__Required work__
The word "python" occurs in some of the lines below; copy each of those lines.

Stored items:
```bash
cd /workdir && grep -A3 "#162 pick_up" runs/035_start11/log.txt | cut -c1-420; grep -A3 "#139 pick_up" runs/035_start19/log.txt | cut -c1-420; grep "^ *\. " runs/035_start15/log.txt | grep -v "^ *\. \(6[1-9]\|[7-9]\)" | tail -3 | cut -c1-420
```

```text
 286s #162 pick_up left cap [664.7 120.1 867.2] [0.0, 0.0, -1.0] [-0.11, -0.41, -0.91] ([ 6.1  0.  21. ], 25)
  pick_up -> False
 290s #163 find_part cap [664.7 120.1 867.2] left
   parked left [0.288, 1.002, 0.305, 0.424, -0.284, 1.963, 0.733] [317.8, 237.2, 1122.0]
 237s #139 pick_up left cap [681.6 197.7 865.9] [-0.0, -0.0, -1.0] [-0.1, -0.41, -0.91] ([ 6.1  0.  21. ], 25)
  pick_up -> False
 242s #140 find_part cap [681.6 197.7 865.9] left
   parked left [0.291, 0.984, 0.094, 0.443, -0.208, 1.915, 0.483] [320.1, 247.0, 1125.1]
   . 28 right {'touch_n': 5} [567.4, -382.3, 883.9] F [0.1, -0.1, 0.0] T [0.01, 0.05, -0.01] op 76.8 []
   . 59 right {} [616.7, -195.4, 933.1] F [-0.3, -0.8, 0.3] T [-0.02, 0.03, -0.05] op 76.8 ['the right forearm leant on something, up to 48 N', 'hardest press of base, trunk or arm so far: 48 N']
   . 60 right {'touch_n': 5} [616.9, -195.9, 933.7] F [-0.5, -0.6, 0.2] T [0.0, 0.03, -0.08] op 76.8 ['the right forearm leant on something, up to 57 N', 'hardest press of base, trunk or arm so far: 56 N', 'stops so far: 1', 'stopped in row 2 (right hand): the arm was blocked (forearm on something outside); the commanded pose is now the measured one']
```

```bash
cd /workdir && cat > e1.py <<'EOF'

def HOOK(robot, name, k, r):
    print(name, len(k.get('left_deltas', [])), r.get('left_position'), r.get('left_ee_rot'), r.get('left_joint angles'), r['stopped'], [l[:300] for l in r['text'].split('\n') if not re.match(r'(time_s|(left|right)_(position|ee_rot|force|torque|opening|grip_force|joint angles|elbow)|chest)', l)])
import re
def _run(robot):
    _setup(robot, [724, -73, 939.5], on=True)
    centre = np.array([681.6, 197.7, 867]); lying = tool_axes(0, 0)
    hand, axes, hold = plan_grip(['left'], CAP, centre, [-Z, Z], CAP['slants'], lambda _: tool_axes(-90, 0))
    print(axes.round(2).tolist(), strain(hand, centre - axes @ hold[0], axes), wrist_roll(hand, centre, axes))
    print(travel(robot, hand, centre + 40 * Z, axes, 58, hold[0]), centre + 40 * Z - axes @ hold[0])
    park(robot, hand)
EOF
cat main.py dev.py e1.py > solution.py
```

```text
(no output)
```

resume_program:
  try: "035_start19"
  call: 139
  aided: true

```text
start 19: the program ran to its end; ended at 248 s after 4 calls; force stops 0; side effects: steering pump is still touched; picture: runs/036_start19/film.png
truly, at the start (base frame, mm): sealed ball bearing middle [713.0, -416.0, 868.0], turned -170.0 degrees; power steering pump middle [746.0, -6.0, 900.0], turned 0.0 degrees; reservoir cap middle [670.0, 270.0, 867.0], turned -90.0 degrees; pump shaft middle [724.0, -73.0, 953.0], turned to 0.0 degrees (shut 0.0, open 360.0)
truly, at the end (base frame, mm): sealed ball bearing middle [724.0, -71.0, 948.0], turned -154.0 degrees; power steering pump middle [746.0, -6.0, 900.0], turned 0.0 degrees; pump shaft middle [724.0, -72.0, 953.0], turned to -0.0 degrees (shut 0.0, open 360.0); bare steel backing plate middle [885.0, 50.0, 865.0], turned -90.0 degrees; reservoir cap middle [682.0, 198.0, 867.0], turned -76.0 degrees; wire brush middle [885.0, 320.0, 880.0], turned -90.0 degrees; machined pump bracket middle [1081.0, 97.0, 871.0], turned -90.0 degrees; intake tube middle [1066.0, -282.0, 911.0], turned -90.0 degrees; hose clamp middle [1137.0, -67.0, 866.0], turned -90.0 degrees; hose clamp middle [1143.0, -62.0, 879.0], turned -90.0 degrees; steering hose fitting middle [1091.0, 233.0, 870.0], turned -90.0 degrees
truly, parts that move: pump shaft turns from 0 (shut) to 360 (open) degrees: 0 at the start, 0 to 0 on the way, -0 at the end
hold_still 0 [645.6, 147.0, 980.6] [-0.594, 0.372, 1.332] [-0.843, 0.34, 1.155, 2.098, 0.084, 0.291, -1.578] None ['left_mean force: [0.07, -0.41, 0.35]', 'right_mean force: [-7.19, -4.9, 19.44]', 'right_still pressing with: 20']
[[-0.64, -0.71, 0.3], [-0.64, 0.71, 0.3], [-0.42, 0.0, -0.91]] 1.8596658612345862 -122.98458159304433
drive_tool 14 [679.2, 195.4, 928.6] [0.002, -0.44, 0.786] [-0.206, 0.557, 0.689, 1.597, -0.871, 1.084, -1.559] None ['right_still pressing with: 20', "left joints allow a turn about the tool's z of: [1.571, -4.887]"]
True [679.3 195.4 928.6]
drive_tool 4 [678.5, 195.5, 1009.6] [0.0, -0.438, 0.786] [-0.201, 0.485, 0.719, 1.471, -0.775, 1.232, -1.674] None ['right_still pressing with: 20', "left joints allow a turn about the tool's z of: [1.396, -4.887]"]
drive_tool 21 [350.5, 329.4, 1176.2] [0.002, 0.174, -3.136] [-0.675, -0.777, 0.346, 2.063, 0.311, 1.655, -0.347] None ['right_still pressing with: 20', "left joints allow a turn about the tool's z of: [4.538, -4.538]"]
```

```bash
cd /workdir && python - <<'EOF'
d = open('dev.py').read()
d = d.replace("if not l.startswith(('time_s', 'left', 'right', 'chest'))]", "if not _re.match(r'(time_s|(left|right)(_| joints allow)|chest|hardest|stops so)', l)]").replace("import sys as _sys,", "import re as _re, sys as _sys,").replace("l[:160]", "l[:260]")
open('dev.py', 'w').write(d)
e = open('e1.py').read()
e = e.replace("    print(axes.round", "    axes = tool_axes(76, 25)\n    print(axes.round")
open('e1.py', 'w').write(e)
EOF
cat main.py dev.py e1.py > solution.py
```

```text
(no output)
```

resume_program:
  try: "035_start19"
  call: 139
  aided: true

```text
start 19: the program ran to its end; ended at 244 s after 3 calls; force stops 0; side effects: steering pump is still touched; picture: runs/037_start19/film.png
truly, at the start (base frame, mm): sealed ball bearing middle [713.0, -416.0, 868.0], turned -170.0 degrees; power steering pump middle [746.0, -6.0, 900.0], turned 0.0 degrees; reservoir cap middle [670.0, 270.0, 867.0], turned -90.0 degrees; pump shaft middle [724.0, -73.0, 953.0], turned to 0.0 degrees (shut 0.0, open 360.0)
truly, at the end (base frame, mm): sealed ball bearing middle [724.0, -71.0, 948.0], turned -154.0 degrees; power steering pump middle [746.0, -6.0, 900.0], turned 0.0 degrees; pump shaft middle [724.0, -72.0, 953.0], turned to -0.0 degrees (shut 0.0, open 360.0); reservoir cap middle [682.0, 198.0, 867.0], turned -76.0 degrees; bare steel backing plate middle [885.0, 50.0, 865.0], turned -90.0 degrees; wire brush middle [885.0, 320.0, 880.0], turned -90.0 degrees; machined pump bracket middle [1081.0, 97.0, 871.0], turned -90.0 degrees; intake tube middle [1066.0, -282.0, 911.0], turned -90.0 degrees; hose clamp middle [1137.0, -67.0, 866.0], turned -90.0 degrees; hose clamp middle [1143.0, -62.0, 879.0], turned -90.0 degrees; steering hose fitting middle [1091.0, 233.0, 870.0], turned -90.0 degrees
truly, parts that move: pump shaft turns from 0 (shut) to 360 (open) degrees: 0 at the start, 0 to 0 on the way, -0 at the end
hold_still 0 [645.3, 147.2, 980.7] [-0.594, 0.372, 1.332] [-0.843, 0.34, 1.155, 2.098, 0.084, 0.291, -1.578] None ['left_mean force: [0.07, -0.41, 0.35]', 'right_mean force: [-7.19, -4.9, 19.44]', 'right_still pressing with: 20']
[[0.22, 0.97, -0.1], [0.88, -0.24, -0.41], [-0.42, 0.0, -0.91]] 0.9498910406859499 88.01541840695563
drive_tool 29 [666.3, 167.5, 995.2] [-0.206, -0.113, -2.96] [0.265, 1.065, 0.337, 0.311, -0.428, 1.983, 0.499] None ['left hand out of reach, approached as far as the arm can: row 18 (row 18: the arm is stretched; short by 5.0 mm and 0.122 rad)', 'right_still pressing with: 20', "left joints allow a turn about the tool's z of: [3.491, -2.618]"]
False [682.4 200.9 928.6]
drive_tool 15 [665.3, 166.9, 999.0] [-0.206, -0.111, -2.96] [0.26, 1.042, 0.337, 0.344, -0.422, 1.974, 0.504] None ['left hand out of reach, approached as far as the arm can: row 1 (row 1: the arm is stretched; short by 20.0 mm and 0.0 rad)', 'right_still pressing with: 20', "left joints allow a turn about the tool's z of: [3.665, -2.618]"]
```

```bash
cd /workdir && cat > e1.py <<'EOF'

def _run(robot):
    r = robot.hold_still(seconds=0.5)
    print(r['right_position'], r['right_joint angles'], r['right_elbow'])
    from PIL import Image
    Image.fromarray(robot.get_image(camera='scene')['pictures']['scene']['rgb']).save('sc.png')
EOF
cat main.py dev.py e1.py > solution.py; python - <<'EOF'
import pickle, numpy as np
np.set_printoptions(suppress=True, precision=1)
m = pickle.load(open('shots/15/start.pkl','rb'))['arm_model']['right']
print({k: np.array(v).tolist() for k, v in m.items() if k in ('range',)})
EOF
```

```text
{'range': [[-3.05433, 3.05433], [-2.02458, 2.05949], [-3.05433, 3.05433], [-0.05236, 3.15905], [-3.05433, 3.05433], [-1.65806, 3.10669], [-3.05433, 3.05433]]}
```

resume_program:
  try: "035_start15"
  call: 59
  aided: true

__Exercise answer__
cd /workdir && python - <<'EOF'
cat main.py dev.py e1.py > solution.py; python - <<'EOF'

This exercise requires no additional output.